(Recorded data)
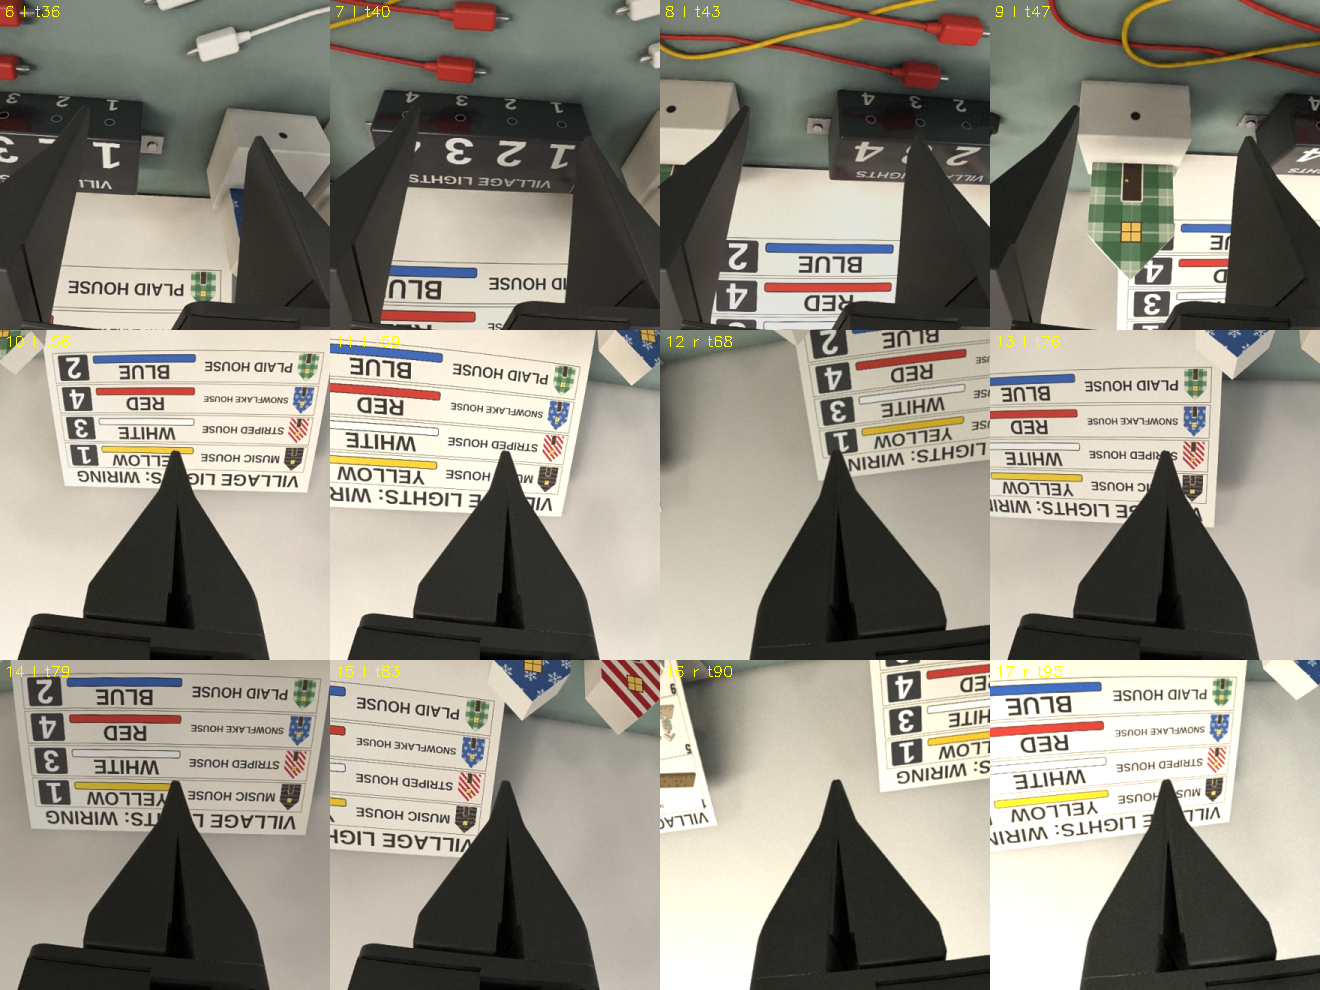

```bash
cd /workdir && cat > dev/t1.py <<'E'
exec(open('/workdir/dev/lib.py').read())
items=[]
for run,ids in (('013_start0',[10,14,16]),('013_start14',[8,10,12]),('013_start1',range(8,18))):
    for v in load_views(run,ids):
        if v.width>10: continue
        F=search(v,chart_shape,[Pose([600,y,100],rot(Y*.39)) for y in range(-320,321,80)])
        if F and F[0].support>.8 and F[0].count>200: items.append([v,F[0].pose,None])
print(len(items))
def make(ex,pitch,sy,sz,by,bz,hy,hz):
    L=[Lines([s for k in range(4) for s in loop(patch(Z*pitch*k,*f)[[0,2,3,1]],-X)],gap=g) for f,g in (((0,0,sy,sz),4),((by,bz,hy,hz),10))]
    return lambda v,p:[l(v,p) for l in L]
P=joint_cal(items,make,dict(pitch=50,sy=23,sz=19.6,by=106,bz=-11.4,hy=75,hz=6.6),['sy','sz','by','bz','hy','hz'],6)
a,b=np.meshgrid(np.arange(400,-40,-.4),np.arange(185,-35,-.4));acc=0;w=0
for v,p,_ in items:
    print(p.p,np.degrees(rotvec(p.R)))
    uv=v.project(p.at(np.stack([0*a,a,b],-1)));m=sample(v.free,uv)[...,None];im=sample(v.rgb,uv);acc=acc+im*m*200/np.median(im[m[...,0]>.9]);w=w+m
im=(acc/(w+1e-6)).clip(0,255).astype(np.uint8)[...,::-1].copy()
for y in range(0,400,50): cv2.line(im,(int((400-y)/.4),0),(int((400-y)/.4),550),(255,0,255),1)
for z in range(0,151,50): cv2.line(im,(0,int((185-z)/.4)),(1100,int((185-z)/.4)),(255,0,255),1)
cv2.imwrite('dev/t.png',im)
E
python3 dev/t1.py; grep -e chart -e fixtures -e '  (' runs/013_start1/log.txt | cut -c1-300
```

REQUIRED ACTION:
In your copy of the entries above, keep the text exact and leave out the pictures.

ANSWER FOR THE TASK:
```bash
cd /workdir && cat > dev/t1.py <<'E'
exec(open('/workdir/dev/lib.py').read())
items=[]
for run,ids in (('013_start0',[10,14,16]),('013_start14',[8,10,12]),('013_start1',range(8,18))):
    for v in load_views(run,ids):
        if v.width>10: continue
        F=search(v,chart_shape,[Pose([600,y,100],rot(Y*.39)) for y in range(-320,321,80)])
        if F and F[0].support>.8 and F[0].count>200: items.append([v,F[0].pose,None])
print(len(items))
def make(ex,pitch,sy,sz,by,bz,hy,hz):
    L=[Lines([s for k in range(4) for s in loop(patch(Z*pitch*k,*f)[[0,2,3,1]],-X)],gap=g) for f,g in (((0,0,sy,sz),4),((by,bz,hy,hz),10))]
    return lambda v,p:[l(v,p) for l in L]
P=joint_cal(items,make,dict(pitch=50,sy=23,sz=19.6,by=106,bz=-11.4,hy=75,hz=6.6),['sy','sz','by','bz','hy','hz'],6)
a,b=np.meshgrid(np.arange(400,-40,-.4),np.arange(185,-35,-.4));acc=0;w=0
for v,p,_ in items:
    print(p.p,np.degrees(rotvec(p.R)))
    uv=v.project(p.at(np.stack([0*a,a,b],-1)));m=sample(v.free,uv)[...,None];im=sample(v.rgb,uv);acc=acc+im*m*200/np.median(im[m[...,0]>.9]);w=w+m
im=(acc/(w+1e-6)).clip(0,255).astype(np.uint8)[...,::-1].copy()
for y in range(0,400,50): cv2.line(im,(int((400-y)/.4),0),(int((400-y)/.4),550),(255,0,255),1)
for z in range(0,151,50): cv2.line(im,(0,int((185-z)/.4)),(1100,int((185-z)/.4)),(255,0,255),1)
cv2.imwrite('dev/t.png',im)
E
python3 dev/t1.py; grep -e chart -e fixtures -e '  (' runs/013_start1/log.txt | cut -c1-300
```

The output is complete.